Как и в те дни, когда умер мой дед, я считался еще слишком юным, чтобы присутствовать на похоронах отца, поэтому понятия не имею, что там происходило и с какой целью. И я предположил, что это «для взрослых». Как я уже усвоил, смерть – то, что скрывают от детей и даже отрицают. Эта тактика лишь давала обильную пищу моему воображению и вызывала у меня новые вопросы.
Кто-то из гостей, приходивших в то время к нам, обронил фразу: «Нет в семье Спонгов долгожителей!» Так говорили и другие. Они ссылались на тот факт, что отец моего отца, мой дед, которого я никогда не видел, умер в пятьдесят девять. Они не упоминали, что его сгубила эпидемия гриппа после Первой мировой. Брат отца, мой дядя Белсер, умер в сорок девять, но из-за аварии. Любопытно, как подтасовываются факты в подкрепление постепенно формирующейся мысли. Даже без этой подтасовки идея выглядела странной, отнюдь не утешительной, но я принял ее за чистую монету, и мой танец со смертью стал явно выраженным и личным. Мне было уже не скрыться от тени, которую отбрасывали эти утверждения, – или это было пророчество? Нет в семье Спонгов долгожителей! С этого момента смерть стала для меня неизбежностью.
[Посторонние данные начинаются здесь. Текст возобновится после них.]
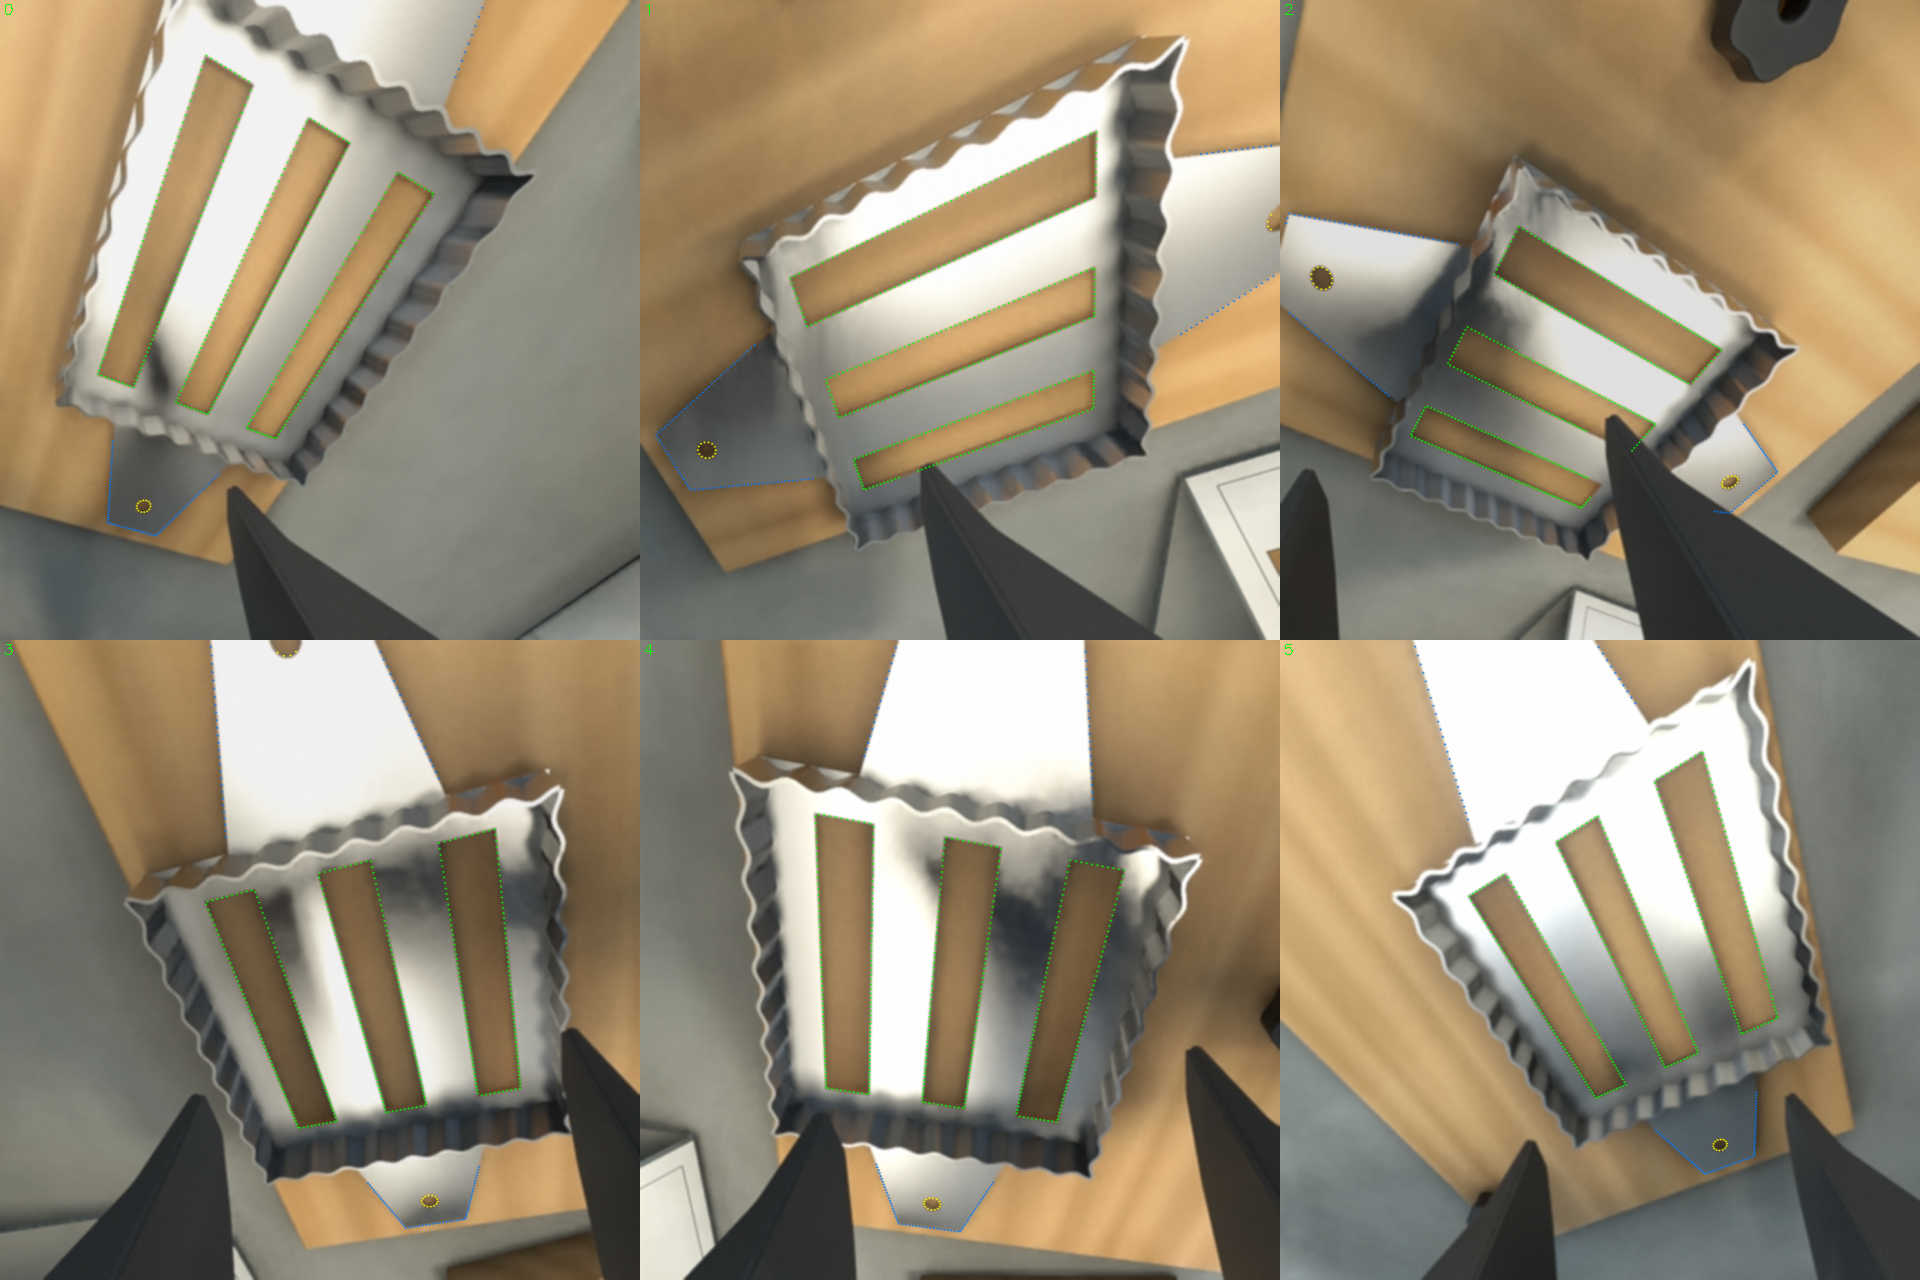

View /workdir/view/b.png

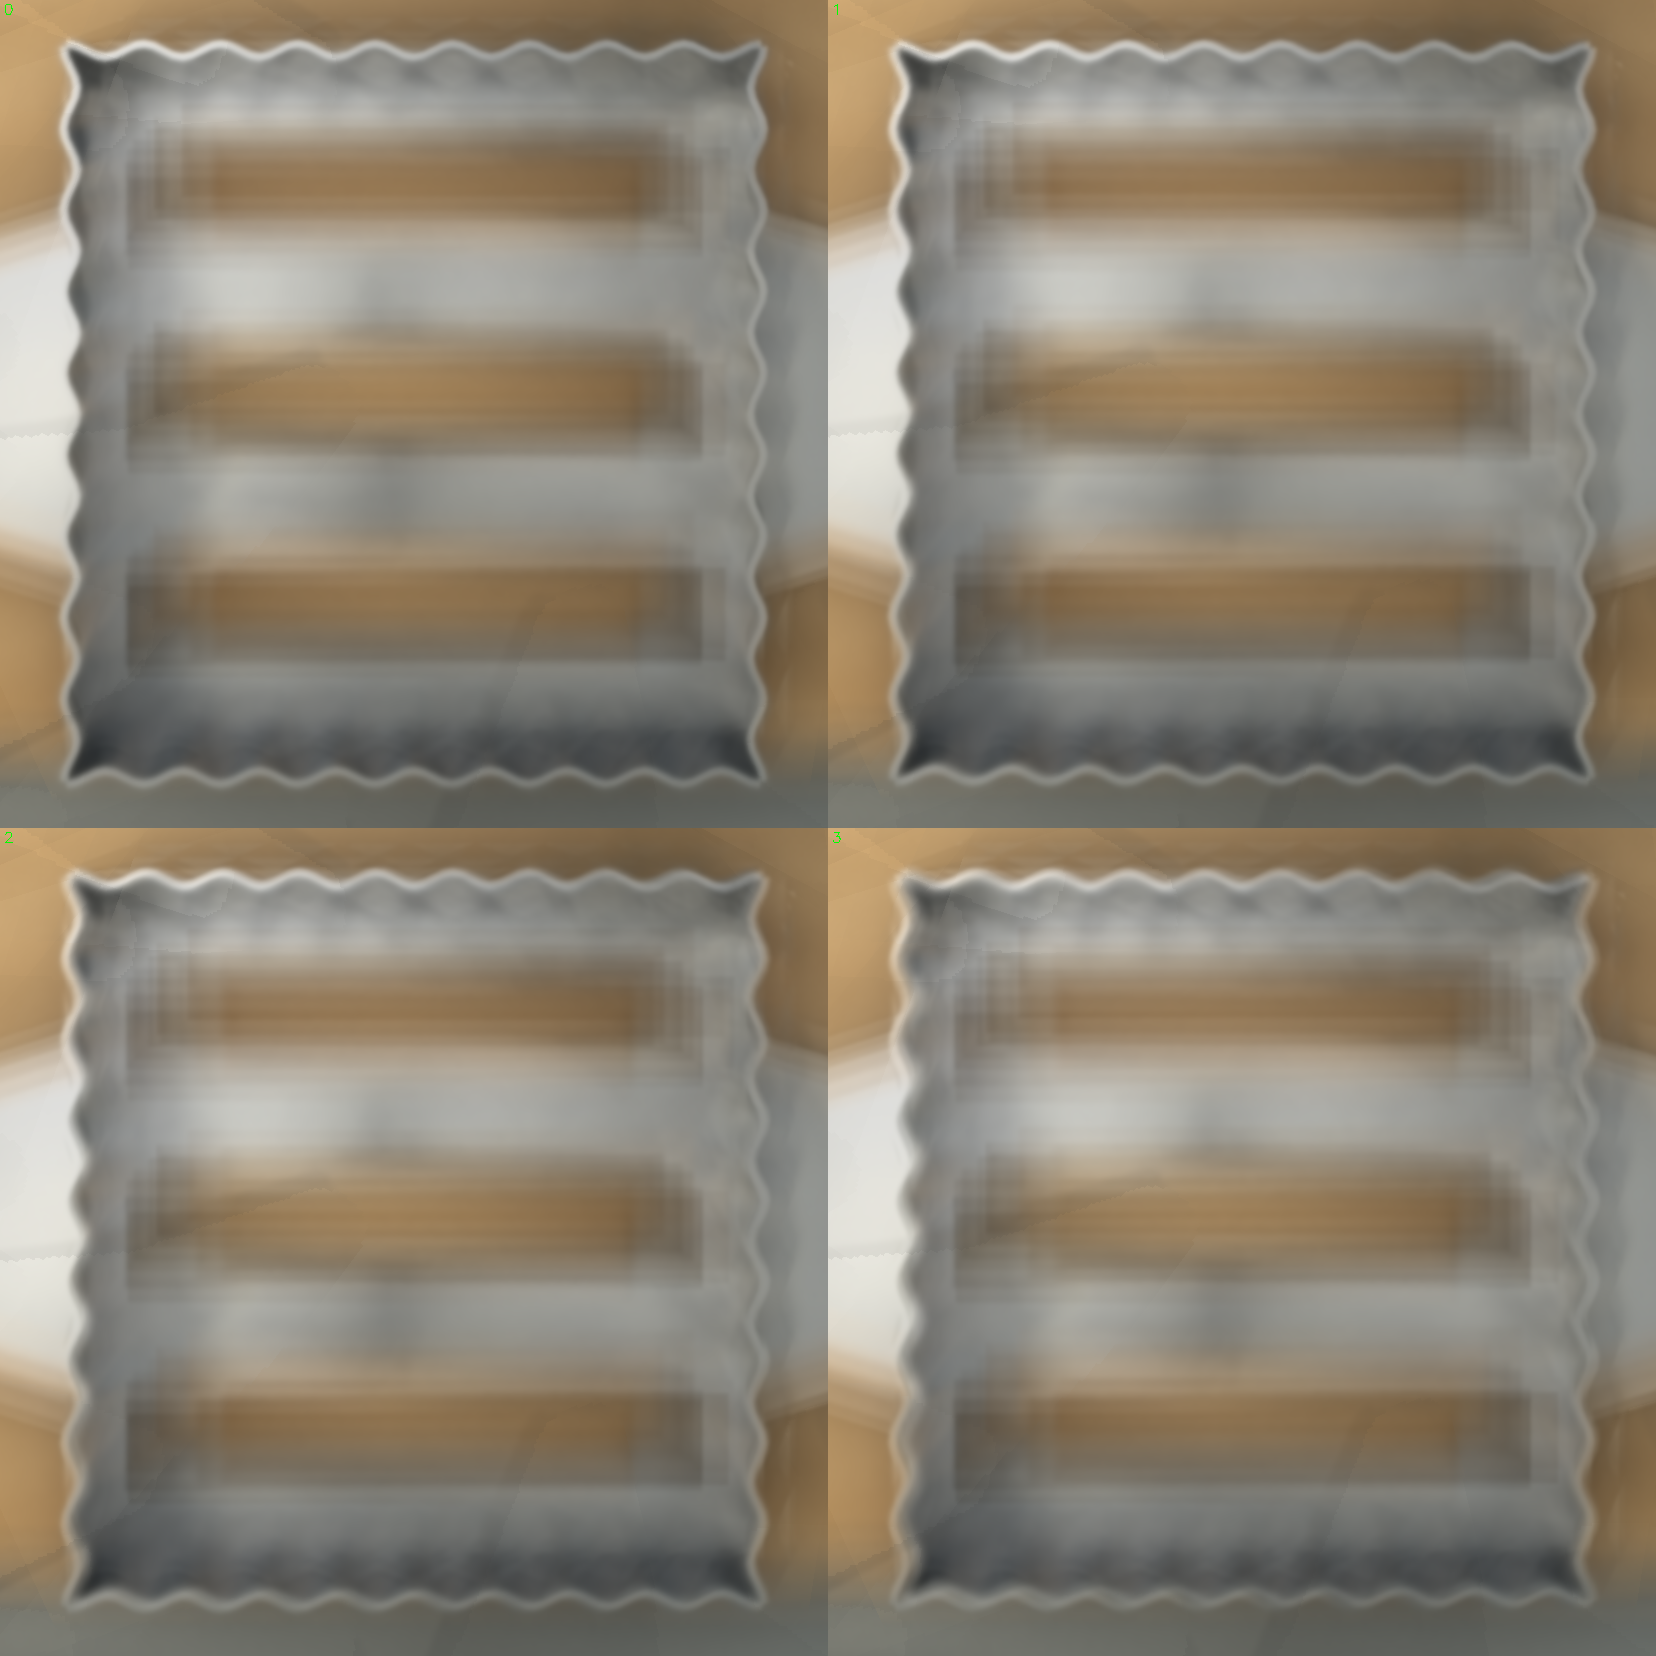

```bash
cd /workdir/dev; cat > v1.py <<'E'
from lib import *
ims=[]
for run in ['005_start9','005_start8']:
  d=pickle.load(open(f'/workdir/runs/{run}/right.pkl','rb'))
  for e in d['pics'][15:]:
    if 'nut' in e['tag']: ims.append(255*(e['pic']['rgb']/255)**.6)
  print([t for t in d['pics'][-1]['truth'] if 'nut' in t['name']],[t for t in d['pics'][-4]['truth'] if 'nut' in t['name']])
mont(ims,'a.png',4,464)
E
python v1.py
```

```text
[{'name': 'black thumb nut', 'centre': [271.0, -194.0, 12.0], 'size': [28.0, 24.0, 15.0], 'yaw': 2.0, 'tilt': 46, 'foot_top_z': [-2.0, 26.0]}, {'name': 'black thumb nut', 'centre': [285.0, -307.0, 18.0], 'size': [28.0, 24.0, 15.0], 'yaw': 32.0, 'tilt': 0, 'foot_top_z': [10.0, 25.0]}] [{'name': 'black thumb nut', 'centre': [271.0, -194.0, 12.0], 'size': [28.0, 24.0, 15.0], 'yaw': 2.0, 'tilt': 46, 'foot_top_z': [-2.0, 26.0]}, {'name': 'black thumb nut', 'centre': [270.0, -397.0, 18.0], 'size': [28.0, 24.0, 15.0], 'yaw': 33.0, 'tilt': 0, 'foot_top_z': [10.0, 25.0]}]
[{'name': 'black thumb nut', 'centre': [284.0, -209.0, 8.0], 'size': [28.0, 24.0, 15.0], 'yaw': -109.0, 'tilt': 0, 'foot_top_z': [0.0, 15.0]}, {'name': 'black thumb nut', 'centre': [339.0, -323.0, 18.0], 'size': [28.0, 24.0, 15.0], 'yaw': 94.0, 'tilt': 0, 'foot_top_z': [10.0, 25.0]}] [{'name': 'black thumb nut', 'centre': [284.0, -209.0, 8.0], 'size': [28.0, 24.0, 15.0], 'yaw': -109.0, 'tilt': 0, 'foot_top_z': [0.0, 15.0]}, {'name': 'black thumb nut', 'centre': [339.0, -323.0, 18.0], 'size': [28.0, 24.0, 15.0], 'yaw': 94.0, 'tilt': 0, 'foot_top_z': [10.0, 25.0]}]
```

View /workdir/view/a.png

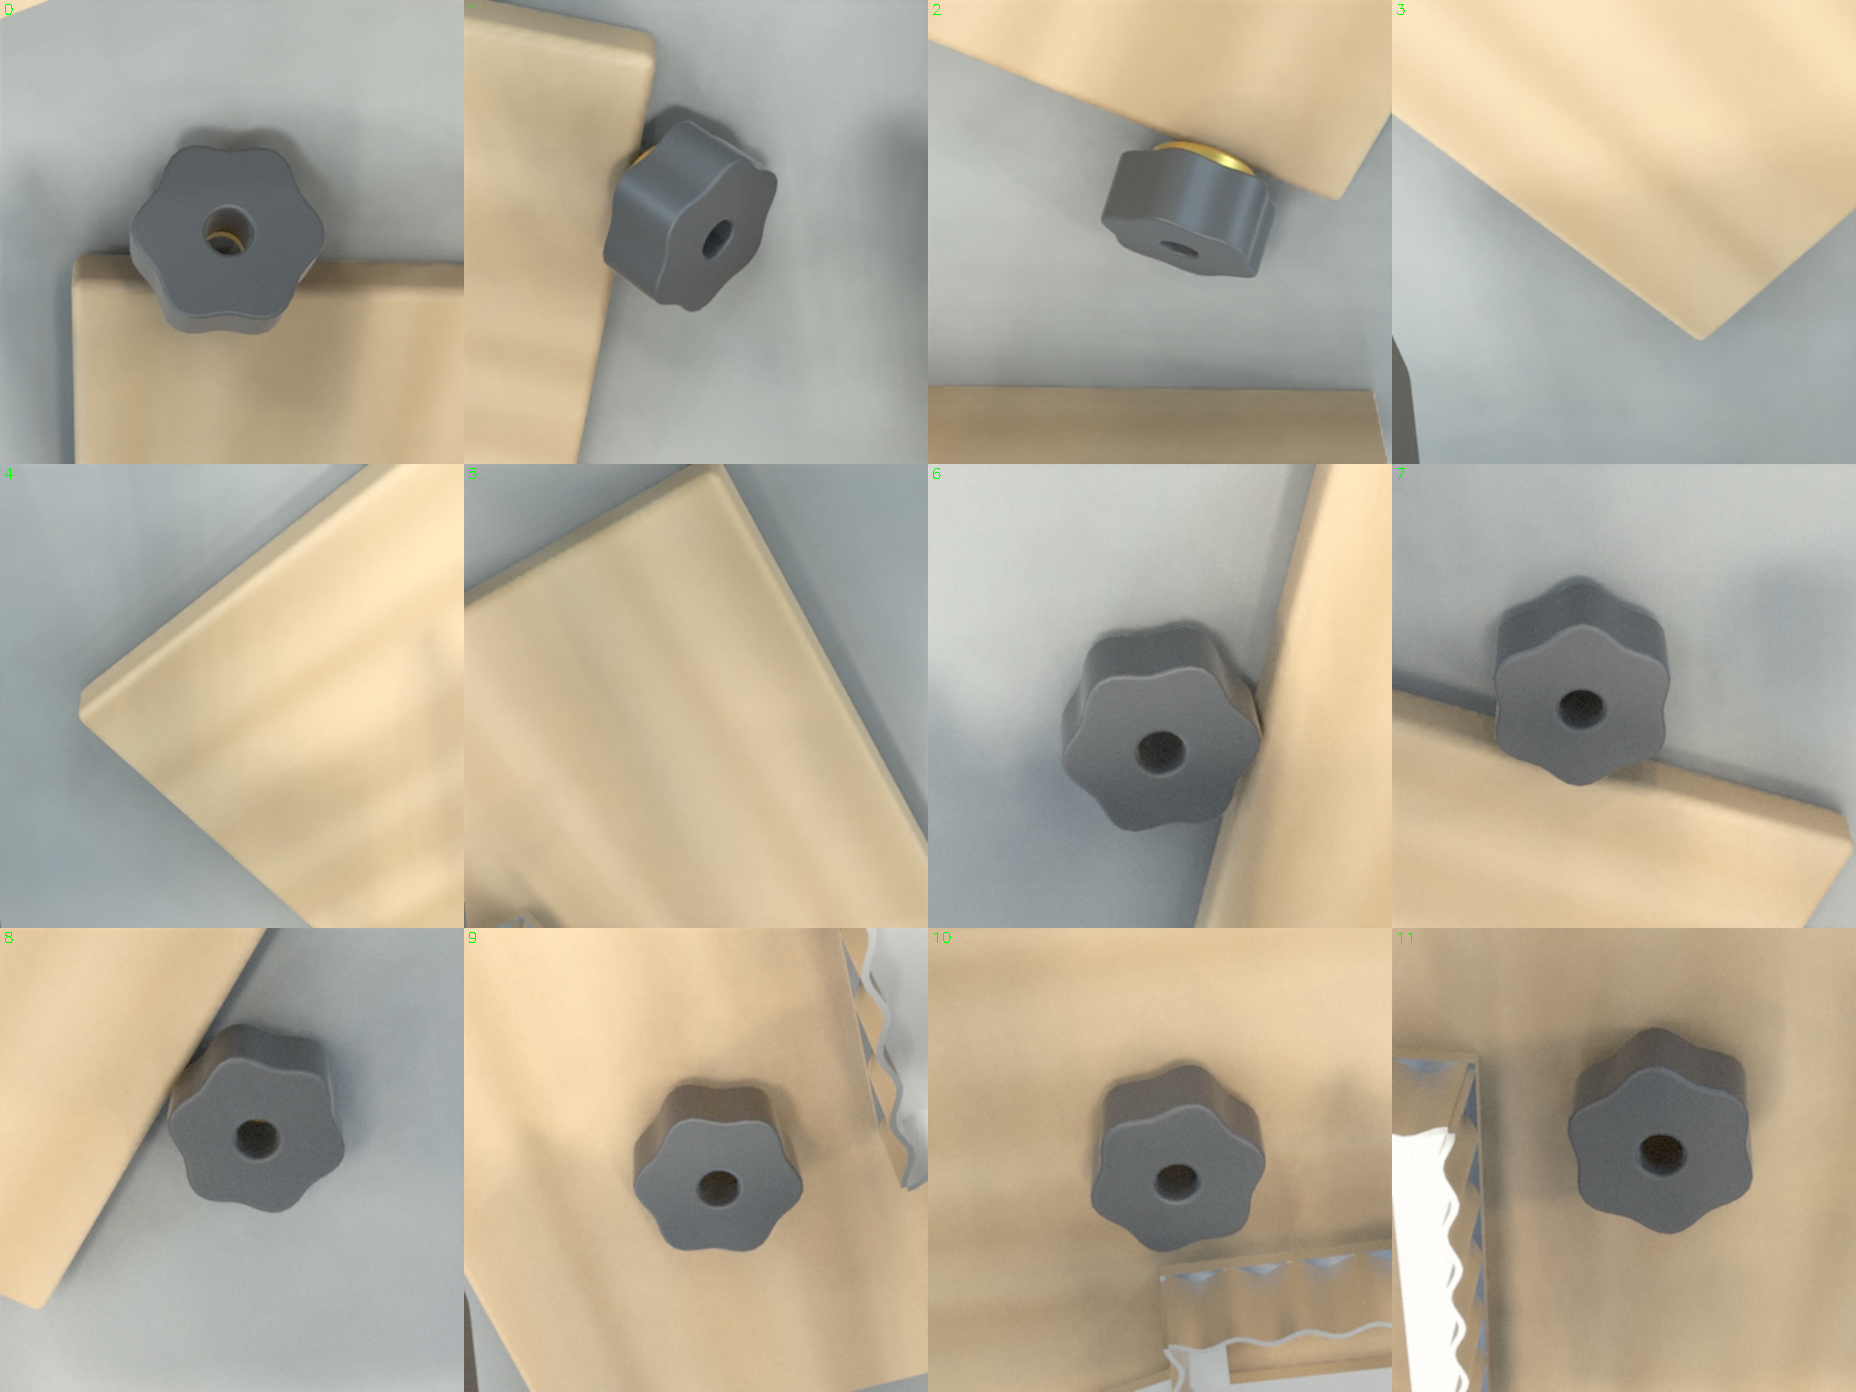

Мне начинало казаться, что меня программируют на раннюю смерть. Это ощущение проявлялось на протяжении жизни как на подсознательном, так и на сознательном уровне. Я закончил университет всего за три года, выдержав излишнюю учебную нагрузку и записавшись на летний курс. Вскоре после выпуска я женился. Мне был двадцать один год. Все мои дети родились еще до того, как мне исполнилось двадцать восемь. Мне не хотелось умирать и оставлять детей без отца, пока они еще малы. Меня посвятили в духовный сан меньше чем через две недели после того, как мне исполнилось двадцать четыре, я был избран епископом в сорок четыре года и ни на секунду не сомневался, что умру, как и мой отец, к пятидесяти четырем. Друзья, наблюдая, как я мчусь по жизни, считали меня восходящей звездой. Критики отмахивались, считая меня не в меру амбициозным. Ни те, ни другие не понимали, что я чувствовал себя запрограммированным на раннюю смерть разговорами, которые врезались мне в память в период после смерти отца. Видимо, меня также мотивировало это ощущение смерти как неизбежной реальности, побуждая избрать профессию, представители которой претендуют на знание ответов на все вопросы, вызванные смертью. Я знаю, что мне хотелось найти эти ответы. Хотя меня уже не устраивали религиозные ответы, полученные именно в моей церкви, разногласий с религией в целом у меня пока не было.